Tuesday, 23 September 2025

INDONESIA’S GREEN AMBITIONS UNDER PRABOWO : BETWEEN GLOBAL PLEDGES AND DOMESTIC CHALLENGES

By KUSNANDAR & CO., Attorneys at Law – Jakarta, INDONESIA

 

President Prabowo Subianto’s address at the 80th United Nations General Assembly delivered a bold message: Indonesia is ready to take real steps—beyond slogans—in confronting climate change. Highlighting the country’s status as the world’s largest archipelagic nation, he pointed to the annual five-centimeter rise in sea levels along Jakarta’s northern coast as a tangible threat, justifying the construction of a massive 480-kilometer sea wall projected to take 20 years to complete.

 

Prabowo’s speech outlined a broad vision: accelerating the transition to renewable energy, committing to the Paris Agreement, reaching net-zero emissions by 2060 (or sooner), reforesting over 12 million hectares of degraded land, and empowering local communities with green jobs.

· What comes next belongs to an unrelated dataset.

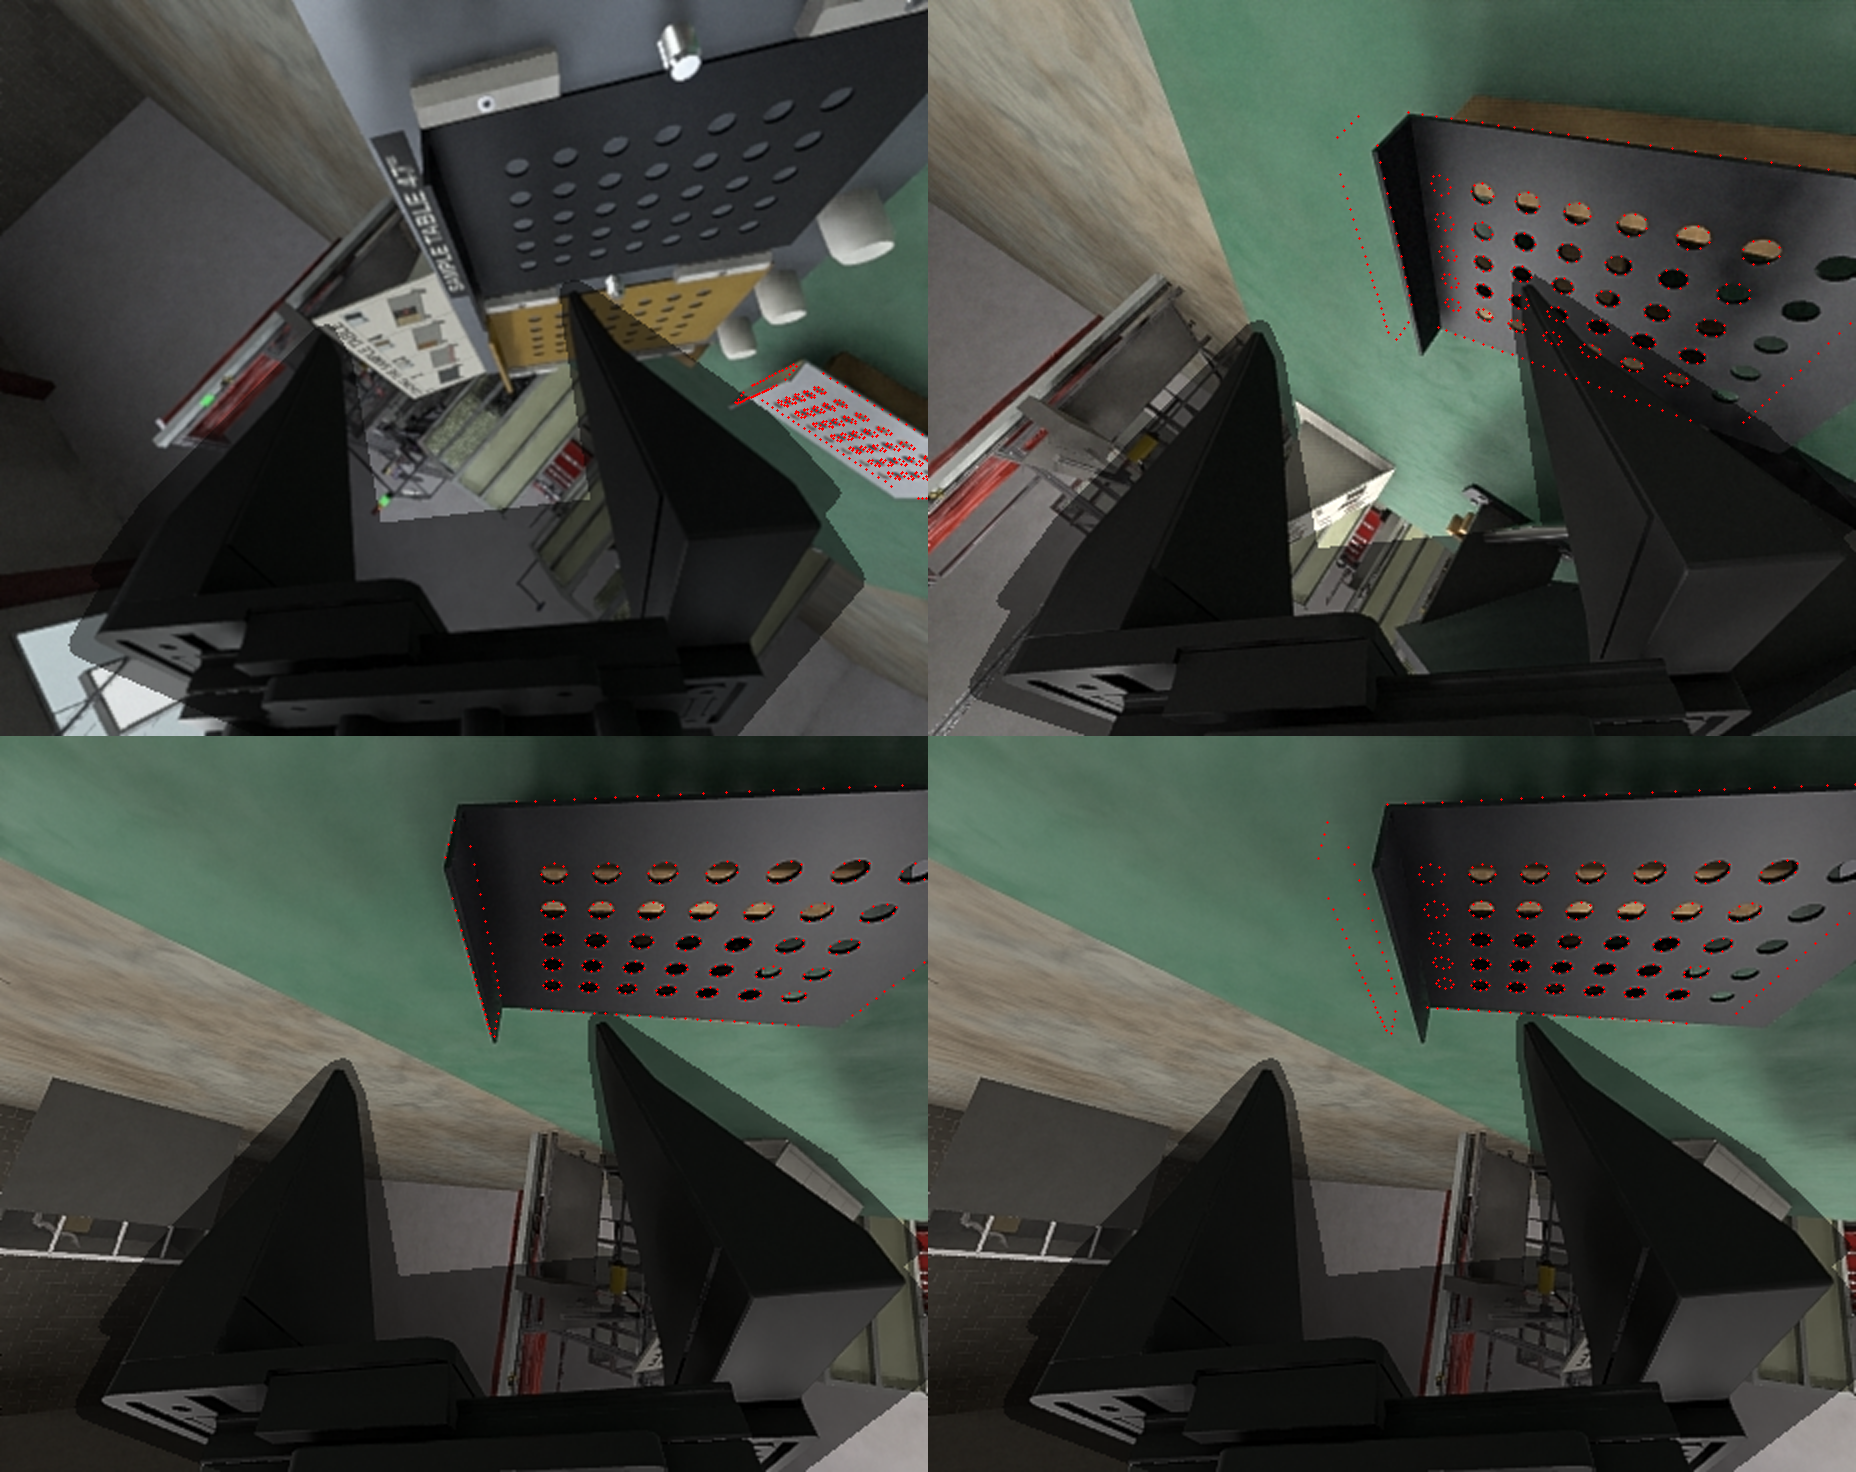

He stated that starting next year, most of Indonesia’s new power generation capacity will come from renewable sources. Moreover, he promised that Indonesia would become a global solution hub for food, energy, and water security.

 

These are compelling goals and they place Indonesia in a forward-looking position within international climate diplomacy. However, as with any grand vision presented on the global stage, the true measure lies in how those commitments are implemented at home. In this respect, a growing gap between ambition and execution threatens to undermine the credibility of Indonesia’s pledges.

 

Indonesia’s legal and policy frameworks on climate and energy have yet to demonstrate the level of integration and urgency required. While regulatory instruments such as Presidential Regulation No. 112/2022 on renewable energy provide direction, implementation has been plagued by institutional fragmentation, slow permitting processes, and a lack of clear incentives for investors. The dominance of the state-owned utility PLN and the absence of market-based pricing models for renewable energy continue to be significant deterrents to private investment.

 

Forest governance faces similar challenges. Past reforestation and peatland restoration initiatives have suffered from overlapping land claims, weak law enforcement, and limited accountability mechanisms. Prabowo’s pledge to reforest 12 million hectares is a positive step, but without structural reforms in land use policy, agrarian conflict resolution, and monitoring systems, it risks being another target that looks good on paper but lacks impact in the field.

 

Moreover, while Prabowo frames climate action as a route to poverty reduction and national resilience, his administration inherits unresolved weaknesses in Indonesia’s food system. Agricultural productivity remains stagnant, and reliance on food imports continues despite repeated rhetoric of food sovereignty. Large-scale land conversion for infrastructure and industry further reduces the availability of arable land. In this context, food security cannot be decoupled from climate and energy policy. A coherent, cross-sectoral strategy is urgently needed.

 

From a legal standpoint, Indonesia also lacks a centralized climate institution with real enforcement authority. Climate-related policies remain scattered across ministries, often resulting in contradictory or redundant initiatives. A new institutional model—such as a presidentially mandated climate council with legal authority and oversight capacity—may be necessary to streamline implementation, monitor progress, and ensure transparency. Legal instruments must also be strengthened to improve data disclosure, guarantee community participation, and enhance compliance.

 

Execution also demands political will, bureaucratic coordination, and fiscal prioritization. Many of the goals Prabowo laid out are multi-decade projects that require long-term planning across successive administrations. This raises questions about governance continuity, especially in a system where program fragmentation and political cycles often disrupt momentum. It is essential that Indonesia’s climate strategy is institutionalized through robust laws and not left to the discretion of changing leadership.

 

The international community may welcome Indonesia’s renewed commitment, but the domestic audience—especially those in vulnerable sectors—remains more concerned with delivery than diplomacy. Real progress will be judged not by applause at the UN, but by tangible improvements in environmental quality, economic opportunity, and institutional performance.

 

President Prabowo’s speech was rhetorically effective and globally attuned. But if Indonesia is to fulfill its promise of becoming a hub for food, energy, and water security, it must quickly move from vision to execution. The challenges are legal, structural, and political. Bridging the gap between what is said and what is done will define the legacy of this administration, not only in climate diplomacy, but in the real lives of its citizens.